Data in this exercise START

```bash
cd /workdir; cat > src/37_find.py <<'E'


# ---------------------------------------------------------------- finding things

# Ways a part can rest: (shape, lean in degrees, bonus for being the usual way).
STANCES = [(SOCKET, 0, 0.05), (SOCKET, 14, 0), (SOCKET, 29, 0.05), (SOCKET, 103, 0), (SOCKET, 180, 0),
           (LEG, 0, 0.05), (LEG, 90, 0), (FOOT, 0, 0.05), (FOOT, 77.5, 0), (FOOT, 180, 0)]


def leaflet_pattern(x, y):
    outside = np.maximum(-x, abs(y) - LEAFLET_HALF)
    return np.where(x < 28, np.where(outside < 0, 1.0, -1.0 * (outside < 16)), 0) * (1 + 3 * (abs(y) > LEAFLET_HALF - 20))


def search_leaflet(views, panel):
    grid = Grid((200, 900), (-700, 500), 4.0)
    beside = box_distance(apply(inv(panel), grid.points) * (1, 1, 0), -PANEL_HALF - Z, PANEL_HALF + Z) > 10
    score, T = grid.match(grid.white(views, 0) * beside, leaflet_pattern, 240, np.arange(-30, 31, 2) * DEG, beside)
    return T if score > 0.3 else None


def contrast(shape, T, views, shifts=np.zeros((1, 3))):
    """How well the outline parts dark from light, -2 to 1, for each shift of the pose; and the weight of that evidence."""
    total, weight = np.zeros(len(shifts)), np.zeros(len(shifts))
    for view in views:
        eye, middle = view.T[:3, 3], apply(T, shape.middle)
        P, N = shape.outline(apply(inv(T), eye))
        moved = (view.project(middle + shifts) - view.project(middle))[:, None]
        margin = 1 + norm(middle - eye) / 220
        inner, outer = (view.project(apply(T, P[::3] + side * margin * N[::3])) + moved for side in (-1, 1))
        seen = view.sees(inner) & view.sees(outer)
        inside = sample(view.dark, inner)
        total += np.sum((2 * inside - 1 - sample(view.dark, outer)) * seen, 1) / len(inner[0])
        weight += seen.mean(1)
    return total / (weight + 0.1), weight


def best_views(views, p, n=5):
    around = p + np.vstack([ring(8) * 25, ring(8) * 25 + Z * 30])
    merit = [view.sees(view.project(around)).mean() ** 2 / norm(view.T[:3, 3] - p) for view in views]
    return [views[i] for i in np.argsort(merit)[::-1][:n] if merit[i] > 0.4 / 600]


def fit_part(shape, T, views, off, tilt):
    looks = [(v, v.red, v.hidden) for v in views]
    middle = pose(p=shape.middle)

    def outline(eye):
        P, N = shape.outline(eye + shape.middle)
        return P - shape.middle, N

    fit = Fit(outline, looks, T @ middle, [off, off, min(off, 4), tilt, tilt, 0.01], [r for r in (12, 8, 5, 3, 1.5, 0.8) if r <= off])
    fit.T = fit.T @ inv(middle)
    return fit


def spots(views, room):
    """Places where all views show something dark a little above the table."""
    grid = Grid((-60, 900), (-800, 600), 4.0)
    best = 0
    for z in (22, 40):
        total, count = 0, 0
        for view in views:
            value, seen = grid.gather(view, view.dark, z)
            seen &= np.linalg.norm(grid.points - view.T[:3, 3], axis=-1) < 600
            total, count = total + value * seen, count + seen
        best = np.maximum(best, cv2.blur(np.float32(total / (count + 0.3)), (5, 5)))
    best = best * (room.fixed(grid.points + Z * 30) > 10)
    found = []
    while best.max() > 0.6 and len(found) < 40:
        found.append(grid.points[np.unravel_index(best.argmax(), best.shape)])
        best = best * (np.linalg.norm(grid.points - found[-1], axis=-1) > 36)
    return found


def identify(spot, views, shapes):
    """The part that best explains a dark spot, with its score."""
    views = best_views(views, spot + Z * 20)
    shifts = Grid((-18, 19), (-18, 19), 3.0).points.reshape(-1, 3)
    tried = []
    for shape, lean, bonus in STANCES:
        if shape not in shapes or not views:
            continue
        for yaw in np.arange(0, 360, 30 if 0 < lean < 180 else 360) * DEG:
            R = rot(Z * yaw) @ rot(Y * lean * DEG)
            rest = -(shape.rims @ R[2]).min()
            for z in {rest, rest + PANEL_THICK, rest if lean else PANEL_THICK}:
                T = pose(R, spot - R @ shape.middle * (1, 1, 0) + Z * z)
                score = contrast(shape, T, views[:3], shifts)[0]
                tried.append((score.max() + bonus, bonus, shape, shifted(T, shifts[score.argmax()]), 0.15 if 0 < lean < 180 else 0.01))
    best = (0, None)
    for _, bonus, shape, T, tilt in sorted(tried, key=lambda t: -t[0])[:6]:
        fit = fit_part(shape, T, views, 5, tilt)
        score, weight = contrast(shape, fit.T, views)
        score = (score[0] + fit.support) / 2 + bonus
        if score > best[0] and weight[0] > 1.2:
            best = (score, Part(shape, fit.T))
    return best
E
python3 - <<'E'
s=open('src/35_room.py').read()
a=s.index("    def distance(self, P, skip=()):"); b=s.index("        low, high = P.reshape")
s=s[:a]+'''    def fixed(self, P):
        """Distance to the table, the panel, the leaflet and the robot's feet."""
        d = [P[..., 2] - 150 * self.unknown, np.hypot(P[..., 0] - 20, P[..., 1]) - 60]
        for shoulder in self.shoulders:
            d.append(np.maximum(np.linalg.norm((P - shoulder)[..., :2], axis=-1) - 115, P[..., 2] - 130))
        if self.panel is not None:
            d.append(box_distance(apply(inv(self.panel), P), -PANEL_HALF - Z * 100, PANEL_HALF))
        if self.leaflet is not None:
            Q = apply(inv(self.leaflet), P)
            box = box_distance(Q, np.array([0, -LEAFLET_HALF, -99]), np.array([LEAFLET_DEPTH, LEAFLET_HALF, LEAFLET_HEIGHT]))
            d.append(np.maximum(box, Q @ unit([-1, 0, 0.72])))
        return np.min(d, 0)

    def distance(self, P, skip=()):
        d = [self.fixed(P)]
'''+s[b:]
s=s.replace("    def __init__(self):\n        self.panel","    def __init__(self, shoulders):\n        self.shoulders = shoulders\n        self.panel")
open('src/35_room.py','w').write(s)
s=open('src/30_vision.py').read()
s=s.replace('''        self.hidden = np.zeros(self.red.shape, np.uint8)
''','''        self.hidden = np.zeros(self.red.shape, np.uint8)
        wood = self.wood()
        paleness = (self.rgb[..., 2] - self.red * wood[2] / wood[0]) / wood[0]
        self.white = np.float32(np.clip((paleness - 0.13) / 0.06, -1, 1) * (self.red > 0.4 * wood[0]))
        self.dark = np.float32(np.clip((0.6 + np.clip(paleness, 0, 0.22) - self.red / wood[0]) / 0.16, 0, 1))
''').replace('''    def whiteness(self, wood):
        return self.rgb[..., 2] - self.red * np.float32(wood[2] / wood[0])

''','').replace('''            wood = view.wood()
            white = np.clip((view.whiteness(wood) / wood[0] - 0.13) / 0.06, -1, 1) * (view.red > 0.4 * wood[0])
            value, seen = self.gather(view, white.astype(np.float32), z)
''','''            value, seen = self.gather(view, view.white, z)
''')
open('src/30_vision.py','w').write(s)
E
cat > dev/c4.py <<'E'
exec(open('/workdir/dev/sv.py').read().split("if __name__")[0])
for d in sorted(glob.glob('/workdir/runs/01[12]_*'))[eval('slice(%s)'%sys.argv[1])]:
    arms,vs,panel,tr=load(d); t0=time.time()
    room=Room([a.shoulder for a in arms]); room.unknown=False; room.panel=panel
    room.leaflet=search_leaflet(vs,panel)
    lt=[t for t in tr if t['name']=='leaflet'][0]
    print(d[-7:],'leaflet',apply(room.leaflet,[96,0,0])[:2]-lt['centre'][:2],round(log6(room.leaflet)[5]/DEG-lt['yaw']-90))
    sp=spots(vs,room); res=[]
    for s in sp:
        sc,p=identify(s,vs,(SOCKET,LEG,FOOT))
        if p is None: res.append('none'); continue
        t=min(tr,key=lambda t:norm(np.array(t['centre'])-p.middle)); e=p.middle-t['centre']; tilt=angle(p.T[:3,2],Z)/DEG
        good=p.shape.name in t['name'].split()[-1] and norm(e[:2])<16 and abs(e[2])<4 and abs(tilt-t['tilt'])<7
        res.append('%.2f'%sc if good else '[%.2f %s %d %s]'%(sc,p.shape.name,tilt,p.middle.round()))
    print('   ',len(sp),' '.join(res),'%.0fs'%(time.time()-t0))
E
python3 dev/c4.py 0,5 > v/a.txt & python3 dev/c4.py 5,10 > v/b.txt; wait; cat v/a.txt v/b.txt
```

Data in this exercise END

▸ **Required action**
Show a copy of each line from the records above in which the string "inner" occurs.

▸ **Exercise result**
        inner, outer = (view.project(apply(T, P[::3] + side * margin * N[::3])) + moved for side in (-1, 1))
        seen = view.sees(inner) & view.sees(outer)
        inside = sample(view.dark, inner)
        total += np.sum((2 * inside - 1 - sample(view.dark, outer)) * seen, 1) / len(inner[0])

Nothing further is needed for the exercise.